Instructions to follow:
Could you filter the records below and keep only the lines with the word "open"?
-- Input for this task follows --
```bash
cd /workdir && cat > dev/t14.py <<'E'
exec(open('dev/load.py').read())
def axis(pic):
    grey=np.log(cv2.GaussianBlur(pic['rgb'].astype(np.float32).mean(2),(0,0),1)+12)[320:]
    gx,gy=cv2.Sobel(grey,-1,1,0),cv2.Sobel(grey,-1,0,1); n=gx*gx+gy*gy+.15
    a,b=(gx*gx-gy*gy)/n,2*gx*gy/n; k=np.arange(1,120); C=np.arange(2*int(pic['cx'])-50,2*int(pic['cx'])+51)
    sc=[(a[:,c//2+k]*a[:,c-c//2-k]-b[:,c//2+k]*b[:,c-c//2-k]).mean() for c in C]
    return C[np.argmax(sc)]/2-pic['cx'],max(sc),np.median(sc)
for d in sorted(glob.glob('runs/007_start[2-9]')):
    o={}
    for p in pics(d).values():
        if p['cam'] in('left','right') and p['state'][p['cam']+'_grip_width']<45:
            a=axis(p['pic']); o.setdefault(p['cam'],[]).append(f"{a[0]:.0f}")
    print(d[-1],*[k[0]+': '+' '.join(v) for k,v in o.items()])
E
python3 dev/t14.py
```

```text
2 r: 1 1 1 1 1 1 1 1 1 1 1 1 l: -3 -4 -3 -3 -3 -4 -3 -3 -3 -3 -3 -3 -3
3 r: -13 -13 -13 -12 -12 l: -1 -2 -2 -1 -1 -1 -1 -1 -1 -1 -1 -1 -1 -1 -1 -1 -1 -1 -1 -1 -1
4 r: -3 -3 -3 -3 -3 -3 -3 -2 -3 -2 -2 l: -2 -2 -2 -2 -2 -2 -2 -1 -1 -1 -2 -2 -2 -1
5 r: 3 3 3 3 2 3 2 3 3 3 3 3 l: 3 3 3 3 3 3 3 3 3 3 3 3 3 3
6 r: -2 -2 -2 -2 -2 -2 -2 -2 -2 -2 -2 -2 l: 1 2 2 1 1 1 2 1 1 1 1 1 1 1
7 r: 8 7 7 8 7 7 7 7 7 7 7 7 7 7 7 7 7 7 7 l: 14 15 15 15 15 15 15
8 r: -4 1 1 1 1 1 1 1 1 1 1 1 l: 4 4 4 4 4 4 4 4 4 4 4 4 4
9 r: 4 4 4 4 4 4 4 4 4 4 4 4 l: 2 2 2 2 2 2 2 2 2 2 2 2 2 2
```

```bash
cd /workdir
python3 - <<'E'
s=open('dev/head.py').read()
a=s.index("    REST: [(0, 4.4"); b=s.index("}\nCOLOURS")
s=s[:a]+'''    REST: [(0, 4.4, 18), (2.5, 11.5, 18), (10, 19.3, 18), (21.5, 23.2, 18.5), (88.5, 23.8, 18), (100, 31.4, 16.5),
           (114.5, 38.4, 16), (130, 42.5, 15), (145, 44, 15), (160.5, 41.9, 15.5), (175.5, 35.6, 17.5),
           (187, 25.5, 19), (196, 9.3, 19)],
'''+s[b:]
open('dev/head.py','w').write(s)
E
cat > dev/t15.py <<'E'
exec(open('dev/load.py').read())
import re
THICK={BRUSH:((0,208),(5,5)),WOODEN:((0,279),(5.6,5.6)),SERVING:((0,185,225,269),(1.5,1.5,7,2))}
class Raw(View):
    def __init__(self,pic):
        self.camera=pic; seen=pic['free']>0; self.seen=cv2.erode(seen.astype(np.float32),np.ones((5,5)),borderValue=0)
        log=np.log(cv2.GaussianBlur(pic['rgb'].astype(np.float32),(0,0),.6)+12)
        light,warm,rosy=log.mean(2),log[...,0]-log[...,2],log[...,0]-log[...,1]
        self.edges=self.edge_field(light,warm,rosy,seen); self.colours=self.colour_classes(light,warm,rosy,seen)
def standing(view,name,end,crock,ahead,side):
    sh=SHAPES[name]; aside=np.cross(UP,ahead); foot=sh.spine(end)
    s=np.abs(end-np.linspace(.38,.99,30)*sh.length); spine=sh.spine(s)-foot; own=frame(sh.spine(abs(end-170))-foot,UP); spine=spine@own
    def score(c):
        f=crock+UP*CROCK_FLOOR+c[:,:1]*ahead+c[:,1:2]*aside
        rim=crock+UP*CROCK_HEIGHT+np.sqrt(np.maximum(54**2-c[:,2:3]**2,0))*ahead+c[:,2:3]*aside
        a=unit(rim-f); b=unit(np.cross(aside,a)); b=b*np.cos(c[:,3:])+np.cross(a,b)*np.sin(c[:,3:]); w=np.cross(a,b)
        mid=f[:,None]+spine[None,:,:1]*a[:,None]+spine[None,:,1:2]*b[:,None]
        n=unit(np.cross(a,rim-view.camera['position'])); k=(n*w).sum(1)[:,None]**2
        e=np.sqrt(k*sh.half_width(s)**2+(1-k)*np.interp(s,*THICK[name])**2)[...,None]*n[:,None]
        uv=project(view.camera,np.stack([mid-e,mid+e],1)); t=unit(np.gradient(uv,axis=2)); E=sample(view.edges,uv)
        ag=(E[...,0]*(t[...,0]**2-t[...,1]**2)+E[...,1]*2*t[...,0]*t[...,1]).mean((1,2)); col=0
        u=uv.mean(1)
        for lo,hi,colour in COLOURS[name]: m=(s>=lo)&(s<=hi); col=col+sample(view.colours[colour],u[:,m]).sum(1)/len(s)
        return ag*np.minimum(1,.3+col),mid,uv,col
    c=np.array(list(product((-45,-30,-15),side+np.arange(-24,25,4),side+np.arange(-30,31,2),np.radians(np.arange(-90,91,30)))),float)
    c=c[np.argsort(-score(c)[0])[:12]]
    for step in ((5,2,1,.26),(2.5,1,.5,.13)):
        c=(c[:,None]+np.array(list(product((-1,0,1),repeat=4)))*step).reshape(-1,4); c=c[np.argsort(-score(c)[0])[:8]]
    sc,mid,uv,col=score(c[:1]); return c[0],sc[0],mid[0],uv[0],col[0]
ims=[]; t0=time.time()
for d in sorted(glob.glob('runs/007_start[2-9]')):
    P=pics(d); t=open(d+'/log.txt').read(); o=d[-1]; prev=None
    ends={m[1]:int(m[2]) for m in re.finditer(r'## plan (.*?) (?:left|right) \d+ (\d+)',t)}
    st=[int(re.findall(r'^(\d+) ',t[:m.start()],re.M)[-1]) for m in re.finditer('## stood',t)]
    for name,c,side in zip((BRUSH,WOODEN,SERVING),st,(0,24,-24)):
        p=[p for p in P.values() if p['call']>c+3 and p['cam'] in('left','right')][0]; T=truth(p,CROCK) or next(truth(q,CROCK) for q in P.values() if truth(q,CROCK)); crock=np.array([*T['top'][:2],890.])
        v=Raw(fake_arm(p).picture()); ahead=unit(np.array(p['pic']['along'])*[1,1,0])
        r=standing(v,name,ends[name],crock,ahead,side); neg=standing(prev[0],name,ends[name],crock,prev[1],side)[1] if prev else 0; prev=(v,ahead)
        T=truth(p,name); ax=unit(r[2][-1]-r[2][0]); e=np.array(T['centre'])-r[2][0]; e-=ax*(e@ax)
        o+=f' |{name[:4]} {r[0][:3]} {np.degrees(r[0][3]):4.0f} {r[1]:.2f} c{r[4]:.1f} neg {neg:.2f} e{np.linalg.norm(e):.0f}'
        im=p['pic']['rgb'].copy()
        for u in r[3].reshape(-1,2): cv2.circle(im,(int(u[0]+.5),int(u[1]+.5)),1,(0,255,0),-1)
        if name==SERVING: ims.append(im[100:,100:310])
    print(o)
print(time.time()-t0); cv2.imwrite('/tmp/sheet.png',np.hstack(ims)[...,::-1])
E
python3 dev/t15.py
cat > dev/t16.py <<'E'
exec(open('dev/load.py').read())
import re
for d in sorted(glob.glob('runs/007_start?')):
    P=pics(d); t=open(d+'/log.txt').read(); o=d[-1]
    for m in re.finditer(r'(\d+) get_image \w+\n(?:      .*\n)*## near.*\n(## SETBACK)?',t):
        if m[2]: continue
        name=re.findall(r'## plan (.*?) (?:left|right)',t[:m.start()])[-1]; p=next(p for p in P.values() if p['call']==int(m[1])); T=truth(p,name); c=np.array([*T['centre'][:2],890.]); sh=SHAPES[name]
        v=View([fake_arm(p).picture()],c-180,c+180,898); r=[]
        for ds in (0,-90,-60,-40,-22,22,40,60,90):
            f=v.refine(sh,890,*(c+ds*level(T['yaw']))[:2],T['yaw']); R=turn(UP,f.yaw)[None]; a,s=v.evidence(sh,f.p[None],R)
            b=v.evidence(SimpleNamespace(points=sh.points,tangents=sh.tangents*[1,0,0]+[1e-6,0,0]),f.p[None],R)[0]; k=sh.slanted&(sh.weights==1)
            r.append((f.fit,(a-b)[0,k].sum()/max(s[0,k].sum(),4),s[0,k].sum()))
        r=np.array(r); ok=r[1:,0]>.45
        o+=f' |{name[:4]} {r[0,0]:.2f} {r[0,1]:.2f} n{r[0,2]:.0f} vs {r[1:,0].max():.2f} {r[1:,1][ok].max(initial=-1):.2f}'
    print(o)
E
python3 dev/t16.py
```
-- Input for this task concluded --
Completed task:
exec(open('dev/load.py').read())
s=open('dev/head.py').read()
open('dev/head.py','w').write(s)
exec(open('dev/load.py').read())
    P=pics(d); t=open(d+'/log.txt').read(); o=d[-1]; prev=None
exec(open('dev/load.py').read())
    P=pics(d); t=open(d+'/log.txt').read(); o=d[-1]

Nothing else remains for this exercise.